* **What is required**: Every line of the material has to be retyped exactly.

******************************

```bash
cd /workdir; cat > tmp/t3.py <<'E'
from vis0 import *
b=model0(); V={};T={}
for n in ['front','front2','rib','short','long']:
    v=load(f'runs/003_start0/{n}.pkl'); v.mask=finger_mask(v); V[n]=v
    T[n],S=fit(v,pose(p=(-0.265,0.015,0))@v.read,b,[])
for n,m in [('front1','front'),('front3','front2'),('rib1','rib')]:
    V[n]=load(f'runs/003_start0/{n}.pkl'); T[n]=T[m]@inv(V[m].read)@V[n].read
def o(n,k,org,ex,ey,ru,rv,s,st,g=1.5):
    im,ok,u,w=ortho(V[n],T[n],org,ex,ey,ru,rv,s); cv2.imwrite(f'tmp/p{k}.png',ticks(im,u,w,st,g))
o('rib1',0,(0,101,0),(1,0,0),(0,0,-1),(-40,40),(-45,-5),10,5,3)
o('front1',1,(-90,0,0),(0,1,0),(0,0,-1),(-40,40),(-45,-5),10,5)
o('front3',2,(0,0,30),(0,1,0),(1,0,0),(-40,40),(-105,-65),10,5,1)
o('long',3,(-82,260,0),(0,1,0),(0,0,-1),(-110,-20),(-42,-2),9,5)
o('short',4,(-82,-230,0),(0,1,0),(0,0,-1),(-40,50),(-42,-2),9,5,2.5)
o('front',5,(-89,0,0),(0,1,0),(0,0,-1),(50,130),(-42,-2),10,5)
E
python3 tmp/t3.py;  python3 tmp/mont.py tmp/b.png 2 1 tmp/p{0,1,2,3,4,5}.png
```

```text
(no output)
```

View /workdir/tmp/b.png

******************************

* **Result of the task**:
```bash
cd /workdir; cat > tmp/t3.py <<'E'
from vis0 import *
b=model0(); V={};T={}
for n in ['front','front2','rib','short','long']:
    v=load(f'runs/003_start0/{n}.pkl'); v.mask=finger_mask(v); V[n]=v
    T[n],S=fit(v,pose(p=(-0.265,0.015,0))@v.read,b,[])
for n,m in [('front1','front'),('front3','front2'),('rib1','rib')]:
    V[n]=load(f'runs/003_start0/{n}.pkl'); T[n]=T[m]@inv(V[m].read)@V[n].read
def o(n,k,org,ex,ey,ru,rv,s,st,g=1.5):
    im,ok,u,w=ortho(V[n],T[n],org,ex,ey,ru,rv,s); cv2.imwrite(f'tmp/p{k}.png',ticks(im,u,w,st,g))
o('rib1',0,(0,101,0),(1,0,0),(0,0,-1),(-40,40),(-45,-5),10,5,3)
o('front1',1,(-90,0,0),(0,1,0),(0,0,-1),(-40,40),(-45,-5),10,5)
o('front3',2,(0,0,30),(0,1,0),(1,0,0),(-40,40),(-105,-65),10,5,1)
o('long',3,(-82,260,0),(0,1,0),(0,0,-1),(-110,-20),(-42,-2),9,5)
o('short',4,(-82,-230,0),(0,1,0),(0,0,-1),(-40,50),(-42,-2),9,5,2.5)
o('front',5,(-89,0,0),(0,1,0),(0,0,-1),(50,130),(-42,-2),10,5)
E
python3 tmp/t3.py;  python3 tmp/mont.py tmp/b.png 2 1 tmp/p{0,1,2,3,4,5}.png
```

```text
(no output)
```

View /workdir/tmp/b.png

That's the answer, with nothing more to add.